Chef David Burke gives back at IRC's First Ever 'New Roots' Pop-Up During New York Fashion Week at the Empire Hotel.
Chef David Burke gives back at IRC's First Ever 'New Roots' Pop-Up During New York Fashion Week at the Empire Hotel.Gustavo Caballero/Getty Images

David Burke is a well-known chef and restaurateur, who grew up in Hazlet, New Jersey. He was educated at the Culinary Institute of America and went on to hone his skills with French chefs Pierre Troisgros, Georges Blanc and Gaston Lenôtre. Some of his restaurants include David Burke Kitchen, David Burke at Bloomingdale's and David Burke Modern American Cuisine. This culinary genius has also appeared on the television shows 'Iron Chef America' as well as 'Top Chef Masters' and is famous for his Gourmet Cheesecake Pops!

The International Rescue Committee (IRC) is one of the world’s leading humanitarian aid organizations focused on giving refugees and others who have been displaced by war or natural disaster the tools they need to rebuild their communities and their lives. In 22 cities across the United States, the IRC assists refugees who have been given sanctuary here.

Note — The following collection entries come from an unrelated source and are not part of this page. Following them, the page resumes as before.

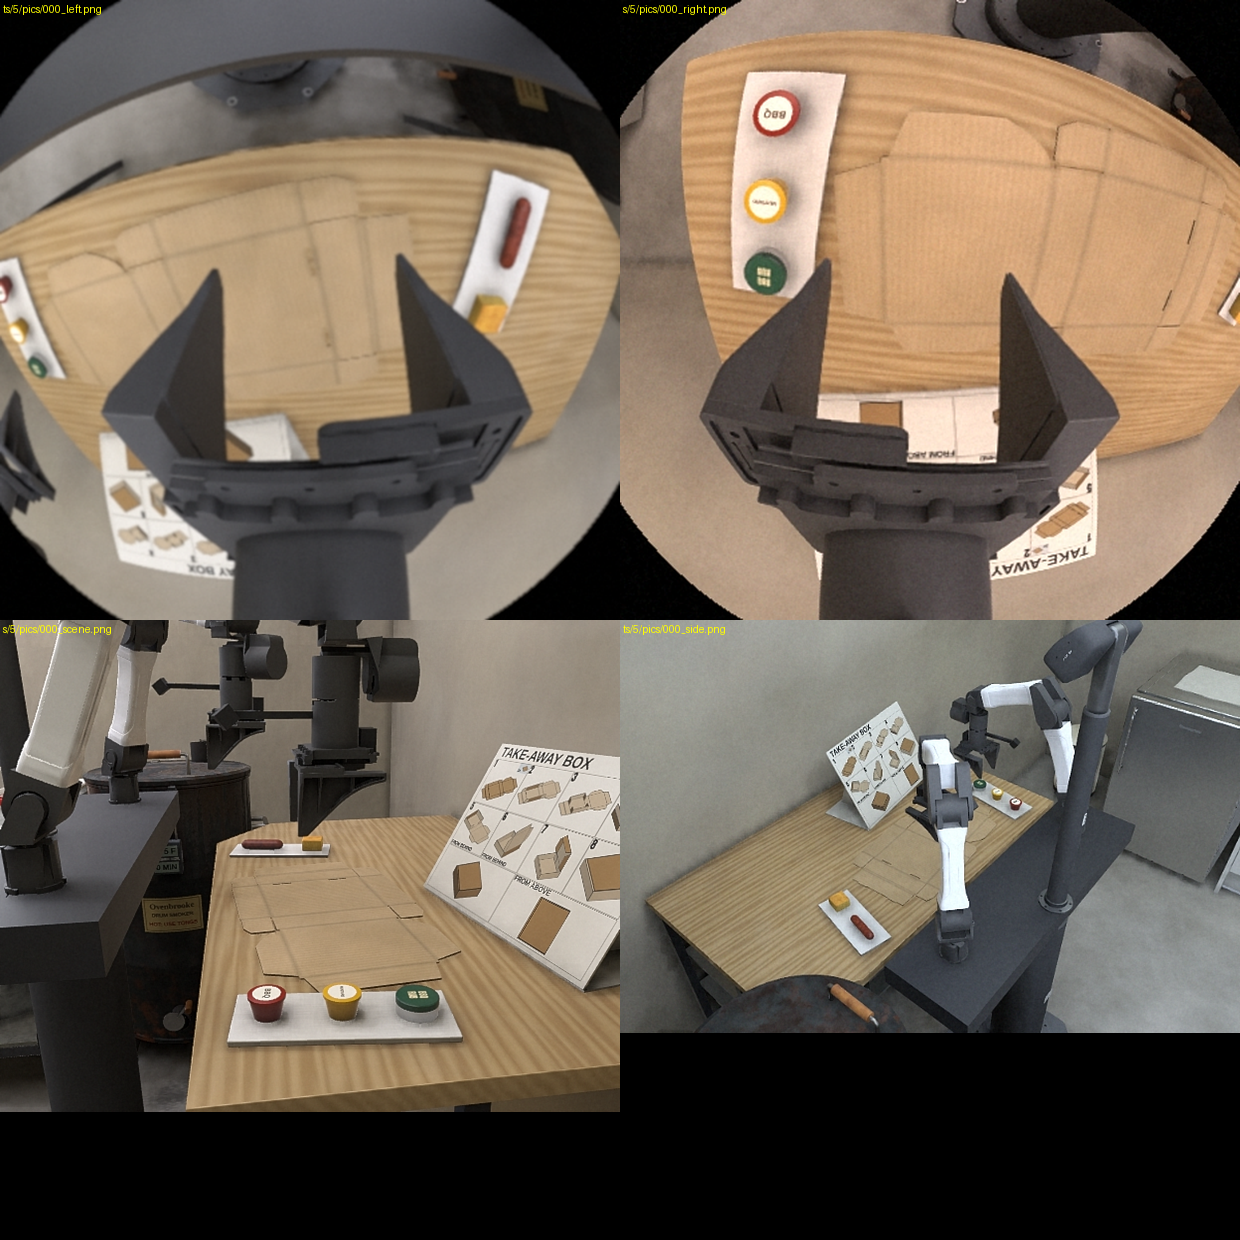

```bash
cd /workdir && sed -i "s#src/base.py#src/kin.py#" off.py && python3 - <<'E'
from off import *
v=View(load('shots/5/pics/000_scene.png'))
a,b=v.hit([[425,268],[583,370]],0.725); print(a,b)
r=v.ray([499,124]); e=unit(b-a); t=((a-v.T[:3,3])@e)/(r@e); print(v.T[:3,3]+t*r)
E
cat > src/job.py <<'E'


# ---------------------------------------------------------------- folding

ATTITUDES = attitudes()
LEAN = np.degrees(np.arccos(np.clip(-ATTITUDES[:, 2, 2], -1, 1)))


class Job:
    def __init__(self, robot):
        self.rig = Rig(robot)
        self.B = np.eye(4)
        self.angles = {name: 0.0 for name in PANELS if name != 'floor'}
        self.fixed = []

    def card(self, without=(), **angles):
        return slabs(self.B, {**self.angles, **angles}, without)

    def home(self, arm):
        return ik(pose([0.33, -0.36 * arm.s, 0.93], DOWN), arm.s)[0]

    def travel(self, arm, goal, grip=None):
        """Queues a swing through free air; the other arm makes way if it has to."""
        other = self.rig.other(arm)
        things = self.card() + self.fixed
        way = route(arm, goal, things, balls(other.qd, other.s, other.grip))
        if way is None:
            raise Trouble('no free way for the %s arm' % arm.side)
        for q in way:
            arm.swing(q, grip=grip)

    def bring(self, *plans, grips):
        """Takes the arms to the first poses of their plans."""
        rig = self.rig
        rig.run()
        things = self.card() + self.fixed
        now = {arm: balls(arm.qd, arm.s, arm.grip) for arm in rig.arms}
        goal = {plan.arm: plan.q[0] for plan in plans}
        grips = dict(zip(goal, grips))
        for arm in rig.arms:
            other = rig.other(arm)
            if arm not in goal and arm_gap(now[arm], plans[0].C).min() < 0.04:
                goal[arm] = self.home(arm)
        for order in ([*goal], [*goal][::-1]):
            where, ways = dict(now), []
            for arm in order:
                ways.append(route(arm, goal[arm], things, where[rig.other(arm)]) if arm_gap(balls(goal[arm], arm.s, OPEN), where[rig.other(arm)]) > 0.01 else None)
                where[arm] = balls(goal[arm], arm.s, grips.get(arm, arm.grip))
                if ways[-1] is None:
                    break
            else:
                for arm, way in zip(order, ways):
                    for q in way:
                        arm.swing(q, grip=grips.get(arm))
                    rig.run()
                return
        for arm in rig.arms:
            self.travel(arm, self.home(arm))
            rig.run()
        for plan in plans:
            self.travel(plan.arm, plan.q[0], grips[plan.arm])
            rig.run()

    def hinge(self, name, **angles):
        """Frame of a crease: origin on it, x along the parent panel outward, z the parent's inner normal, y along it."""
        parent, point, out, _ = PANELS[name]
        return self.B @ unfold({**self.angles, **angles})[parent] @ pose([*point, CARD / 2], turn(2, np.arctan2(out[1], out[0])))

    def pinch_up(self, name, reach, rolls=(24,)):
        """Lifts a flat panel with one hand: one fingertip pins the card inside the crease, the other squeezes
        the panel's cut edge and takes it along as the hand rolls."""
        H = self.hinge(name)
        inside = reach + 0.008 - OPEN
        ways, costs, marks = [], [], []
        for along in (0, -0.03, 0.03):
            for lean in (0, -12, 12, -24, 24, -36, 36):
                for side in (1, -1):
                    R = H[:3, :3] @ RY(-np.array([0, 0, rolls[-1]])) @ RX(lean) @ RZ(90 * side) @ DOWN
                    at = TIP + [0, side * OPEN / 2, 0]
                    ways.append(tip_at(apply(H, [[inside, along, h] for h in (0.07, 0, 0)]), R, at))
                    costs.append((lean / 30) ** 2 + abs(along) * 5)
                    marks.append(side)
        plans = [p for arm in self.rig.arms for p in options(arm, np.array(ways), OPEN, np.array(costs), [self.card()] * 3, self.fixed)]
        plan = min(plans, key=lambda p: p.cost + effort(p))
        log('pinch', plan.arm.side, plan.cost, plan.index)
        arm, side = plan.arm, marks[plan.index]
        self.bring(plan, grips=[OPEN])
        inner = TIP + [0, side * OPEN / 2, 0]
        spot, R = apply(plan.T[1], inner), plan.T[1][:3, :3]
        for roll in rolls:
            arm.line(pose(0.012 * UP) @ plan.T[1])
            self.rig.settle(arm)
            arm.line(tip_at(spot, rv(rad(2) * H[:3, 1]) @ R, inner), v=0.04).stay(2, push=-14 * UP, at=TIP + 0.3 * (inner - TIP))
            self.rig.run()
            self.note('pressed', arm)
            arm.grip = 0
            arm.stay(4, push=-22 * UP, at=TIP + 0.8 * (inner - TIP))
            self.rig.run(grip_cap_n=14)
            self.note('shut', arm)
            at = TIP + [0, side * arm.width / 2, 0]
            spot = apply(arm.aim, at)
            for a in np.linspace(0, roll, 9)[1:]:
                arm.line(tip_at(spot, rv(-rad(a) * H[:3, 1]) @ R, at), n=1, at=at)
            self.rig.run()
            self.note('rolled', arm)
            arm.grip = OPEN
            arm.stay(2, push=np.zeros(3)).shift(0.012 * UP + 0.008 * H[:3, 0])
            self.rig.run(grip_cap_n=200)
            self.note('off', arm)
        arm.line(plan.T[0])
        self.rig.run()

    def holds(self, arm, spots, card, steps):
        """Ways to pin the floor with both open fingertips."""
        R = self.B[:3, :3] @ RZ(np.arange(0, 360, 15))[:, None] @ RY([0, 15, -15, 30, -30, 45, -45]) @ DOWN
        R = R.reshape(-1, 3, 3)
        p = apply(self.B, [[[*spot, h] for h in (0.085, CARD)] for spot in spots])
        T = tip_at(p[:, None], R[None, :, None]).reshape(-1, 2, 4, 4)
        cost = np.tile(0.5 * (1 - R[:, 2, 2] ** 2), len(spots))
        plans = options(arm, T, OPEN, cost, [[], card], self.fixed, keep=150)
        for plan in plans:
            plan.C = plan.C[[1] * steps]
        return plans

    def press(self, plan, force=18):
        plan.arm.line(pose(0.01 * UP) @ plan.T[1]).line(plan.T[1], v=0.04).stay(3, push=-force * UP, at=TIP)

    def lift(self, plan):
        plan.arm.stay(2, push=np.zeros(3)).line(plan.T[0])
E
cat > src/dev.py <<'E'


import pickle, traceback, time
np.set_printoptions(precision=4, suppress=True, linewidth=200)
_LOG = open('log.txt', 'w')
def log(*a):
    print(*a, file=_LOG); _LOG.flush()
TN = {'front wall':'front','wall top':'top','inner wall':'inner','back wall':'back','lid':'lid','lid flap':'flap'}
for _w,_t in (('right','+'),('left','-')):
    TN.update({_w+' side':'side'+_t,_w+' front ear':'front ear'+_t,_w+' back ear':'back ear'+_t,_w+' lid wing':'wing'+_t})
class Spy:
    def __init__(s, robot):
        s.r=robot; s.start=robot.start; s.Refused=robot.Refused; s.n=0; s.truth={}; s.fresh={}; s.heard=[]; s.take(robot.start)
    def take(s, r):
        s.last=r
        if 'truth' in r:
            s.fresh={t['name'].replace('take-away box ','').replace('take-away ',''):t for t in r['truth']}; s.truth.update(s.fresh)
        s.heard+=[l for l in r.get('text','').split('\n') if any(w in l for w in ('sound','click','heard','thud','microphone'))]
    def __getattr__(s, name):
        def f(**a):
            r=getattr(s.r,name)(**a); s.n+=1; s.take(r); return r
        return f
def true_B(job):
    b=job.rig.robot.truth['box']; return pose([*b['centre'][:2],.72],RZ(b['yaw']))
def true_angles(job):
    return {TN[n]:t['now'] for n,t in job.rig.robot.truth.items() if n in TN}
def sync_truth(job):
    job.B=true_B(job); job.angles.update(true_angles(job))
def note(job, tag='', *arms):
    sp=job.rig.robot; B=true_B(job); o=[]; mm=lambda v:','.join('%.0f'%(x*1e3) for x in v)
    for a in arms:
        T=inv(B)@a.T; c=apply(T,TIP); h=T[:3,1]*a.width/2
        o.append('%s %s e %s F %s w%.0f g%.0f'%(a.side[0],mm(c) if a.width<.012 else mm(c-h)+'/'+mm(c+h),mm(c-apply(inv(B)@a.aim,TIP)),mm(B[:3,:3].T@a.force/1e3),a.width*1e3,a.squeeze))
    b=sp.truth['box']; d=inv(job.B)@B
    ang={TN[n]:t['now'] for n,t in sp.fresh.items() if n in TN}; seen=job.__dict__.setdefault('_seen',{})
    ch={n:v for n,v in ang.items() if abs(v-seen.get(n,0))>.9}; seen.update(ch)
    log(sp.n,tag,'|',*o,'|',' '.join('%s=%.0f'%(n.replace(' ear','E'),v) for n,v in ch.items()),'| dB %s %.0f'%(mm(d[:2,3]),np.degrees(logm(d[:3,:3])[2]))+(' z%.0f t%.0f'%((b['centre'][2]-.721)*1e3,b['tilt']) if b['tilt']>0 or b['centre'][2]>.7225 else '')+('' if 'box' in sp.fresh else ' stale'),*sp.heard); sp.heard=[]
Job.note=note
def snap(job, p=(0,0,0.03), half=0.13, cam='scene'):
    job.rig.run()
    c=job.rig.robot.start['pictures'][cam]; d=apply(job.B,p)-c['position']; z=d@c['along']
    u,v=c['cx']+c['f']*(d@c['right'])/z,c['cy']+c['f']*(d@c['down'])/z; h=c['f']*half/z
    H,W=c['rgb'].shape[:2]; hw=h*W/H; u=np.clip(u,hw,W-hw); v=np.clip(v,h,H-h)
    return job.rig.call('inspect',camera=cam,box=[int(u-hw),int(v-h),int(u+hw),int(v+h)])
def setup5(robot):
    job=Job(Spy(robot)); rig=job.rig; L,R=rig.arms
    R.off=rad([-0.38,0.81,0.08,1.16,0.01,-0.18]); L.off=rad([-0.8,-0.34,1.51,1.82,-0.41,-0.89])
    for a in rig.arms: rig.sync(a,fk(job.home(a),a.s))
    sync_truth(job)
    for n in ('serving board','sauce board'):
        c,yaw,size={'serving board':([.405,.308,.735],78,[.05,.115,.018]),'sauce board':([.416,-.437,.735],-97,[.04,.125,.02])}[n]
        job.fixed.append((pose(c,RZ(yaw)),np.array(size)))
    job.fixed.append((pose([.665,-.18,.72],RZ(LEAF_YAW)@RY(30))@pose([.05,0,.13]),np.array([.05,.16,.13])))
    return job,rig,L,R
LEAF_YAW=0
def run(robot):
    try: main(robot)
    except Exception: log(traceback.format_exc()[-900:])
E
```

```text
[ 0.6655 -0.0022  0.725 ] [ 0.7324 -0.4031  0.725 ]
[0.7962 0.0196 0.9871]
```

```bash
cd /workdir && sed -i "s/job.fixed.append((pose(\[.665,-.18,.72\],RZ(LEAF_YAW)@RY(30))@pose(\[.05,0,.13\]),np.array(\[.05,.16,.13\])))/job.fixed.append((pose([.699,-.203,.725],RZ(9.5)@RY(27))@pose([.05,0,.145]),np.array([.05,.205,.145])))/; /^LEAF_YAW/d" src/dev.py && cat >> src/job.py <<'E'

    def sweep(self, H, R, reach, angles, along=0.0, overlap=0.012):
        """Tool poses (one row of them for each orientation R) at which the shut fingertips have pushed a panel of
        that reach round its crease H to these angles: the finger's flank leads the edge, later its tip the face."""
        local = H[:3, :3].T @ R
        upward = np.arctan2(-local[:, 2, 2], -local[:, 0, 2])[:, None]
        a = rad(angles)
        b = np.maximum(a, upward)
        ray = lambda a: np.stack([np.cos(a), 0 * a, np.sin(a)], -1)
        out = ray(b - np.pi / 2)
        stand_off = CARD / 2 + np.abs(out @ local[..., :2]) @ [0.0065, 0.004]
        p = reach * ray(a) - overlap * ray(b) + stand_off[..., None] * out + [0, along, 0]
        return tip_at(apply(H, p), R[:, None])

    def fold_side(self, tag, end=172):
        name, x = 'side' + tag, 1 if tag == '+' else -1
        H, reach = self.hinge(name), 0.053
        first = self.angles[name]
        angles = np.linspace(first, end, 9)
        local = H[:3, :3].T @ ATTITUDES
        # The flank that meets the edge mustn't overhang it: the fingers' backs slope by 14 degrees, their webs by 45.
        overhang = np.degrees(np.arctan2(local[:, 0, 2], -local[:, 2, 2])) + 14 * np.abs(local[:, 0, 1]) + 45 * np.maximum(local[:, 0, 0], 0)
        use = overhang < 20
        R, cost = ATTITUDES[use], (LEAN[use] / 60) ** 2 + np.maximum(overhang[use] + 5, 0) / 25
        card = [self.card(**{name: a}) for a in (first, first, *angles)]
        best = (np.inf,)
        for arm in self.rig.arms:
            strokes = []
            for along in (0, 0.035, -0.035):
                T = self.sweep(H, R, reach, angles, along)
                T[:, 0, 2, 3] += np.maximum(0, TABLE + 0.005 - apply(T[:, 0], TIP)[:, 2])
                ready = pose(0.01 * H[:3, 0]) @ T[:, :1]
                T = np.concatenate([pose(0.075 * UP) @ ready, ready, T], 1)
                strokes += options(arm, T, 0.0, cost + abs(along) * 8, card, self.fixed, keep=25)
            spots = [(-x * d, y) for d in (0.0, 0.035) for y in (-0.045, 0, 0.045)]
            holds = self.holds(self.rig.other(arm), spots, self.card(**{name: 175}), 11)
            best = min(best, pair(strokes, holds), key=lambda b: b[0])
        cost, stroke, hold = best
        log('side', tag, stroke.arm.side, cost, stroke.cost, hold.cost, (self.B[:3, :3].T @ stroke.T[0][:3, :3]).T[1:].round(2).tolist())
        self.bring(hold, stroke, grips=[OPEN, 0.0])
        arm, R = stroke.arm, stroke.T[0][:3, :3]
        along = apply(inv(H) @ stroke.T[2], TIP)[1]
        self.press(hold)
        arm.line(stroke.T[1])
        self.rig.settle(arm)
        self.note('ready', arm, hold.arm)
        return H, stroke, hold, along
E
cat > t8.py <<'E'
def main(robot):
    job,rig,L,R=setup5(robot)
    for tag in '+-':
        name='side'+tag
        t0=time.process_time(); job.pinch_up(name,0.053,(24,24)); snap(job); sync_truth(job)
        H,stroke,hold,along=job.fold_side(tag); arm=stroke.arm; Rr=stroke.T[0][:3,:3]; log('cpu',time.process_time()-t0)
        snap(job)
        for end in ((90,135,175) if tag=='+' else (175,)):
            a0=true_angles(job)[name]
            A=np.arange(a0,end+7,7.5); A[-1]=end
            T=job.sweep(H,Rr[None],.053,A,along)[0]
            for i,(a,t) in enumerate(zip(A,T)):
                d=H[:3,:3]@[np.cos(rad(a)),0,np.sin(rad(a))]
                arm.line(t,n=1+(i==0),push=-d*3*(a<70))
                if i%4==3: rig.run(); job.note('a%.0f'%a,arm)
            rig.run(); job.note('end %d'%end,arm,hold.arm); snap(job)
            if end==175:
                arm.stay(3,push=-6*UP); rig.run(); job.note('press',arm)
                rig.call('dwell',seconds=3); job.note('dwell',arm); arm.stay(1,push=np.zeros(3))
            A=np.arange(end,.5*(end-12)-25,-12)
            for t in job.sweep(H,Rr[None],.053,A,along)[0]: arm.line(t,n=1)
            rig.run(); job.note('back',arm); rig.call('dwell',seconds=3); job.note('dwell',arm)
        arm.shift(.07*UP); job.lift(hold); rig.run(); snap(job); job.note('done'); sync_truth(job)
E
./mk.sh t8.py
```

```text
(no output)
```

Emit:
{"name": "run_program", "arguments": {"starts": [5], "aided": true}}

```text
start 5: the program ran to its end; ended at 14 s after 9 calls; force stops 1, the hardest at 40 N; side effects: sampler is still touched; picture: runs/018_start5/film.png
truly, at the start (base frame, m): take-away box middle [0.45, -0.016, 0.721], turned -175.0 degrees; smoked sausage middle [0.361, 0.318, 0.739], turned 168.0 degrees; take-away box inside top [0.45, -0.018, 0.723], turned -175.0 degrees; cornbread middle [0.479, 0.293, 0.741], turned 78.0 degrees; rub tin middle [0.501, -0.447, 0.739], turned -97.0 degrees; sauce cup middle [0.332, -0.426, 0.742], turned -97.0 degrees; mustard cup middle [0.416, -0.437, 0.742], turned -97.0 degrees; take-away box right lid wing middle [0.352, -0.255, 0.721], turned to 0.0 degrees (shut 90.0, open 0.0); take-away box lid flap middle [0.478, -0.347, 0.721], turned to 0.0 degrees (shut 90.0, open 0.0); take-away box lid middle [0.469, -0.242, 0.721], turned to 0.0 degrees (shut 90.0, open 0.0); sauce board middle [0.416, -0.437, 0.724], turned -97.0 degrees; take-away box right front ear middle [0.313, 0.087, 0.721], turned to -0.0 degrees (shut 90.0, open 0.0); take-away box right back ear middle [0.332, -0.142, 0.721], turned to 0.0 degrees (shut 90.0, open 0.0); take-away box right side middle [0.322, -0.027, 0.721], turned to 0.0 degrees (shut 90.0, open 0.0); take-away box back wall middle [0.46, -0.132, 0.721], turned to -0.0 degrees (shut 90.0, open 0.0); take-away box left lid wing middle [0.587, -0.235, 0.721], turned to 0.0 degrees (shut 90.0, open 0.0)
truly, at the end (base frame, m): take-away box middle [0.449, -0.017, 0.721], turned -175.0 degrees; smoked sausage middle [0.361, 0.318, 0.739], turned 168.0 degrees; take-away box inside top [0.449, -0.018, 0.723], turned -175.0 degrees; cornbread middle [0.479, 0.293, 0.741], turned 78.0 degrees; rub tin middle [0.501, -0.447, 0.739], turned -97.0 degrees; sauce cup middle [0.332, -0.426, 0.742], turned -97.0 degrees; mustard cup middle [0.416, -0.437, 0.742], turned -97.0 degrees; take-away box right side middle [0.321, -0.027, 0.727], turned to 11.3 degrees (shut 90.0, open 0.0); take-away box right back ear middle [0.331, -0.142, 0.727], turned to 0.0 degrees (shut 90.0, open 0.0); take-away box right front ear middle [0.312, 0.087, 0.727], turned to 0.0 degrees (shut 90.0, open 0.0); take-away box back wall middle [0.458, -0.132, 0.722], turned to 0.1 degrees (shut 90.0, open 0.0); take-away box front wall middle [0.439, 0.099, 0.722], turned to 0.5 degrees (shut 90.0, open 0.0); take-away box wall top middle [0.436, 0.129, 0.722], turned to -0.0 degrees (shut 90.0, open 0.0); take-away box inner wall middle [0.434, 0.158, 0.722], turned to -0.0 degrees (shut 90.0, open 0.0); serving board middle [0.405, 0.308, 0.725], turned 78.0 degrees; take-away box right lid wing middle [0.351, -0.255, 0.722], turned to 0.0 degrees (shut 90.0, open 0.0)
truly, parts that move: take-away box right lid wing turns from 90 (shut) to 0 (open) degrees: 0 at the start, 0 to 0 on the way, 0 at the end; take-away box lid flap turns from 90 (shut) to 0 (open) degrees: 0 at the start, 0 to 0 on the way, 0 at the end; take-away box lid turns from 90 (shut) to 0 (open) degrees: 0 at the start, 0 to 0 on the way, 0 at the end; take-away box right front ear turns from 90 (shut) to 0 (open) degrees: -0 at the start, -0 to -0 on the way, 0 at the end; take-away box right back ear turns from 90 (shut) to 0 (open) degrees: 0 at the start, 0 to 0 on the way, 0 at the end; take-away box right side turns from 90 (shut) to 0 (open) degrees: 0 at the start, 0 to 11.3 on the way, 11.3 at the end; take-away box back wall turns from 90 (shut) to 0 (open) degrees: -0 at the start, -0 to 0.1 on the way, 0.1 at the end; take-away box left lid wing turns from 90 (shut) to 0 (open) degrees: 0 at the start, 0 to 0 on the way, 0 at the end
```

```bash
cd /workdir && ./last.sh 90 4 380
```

The IRC’s 'New Roots' program connects refugees with the land so that they can grow their own fresh produce, connect with their communities and in some cases, sell their produce at local farmers’ markets. It is one of many programs designed to help refugees make the transition to their new lives in the US.

Q: What is the cause that you support and how did you get involved?

David: The International Rescue Committee. I‘m involved with a portion of it that helps feed people, helps get them jobs. It’s called ‘New Roots’ and they have about 15 gardens around America now in different cities. What they do is help the people that are displaced that come over to the U.S. and help them get jobs. They get them farming first to keep them active while they look for jobs. Me being a Chef in several restaurants, I can take some of these employees and train them in cooking because in cooking, you don’t necessarily need to speak English. It’s a good first job. You know what, we feed them, obviously we feed all of our employees because it’s a restaurant, and we can task them with, you know, peeling vegetables, dish washing and task them with beginner jobs that are not necessarily driven by a computer or communicating with the public. We can teach them a craft. Some of them have cooked before and sometimes it works out. So, we gauge their level and their strengths and we can usually find a job that way. I [also] do cooking demos, go into the farm and spread the word and help to host some of these events.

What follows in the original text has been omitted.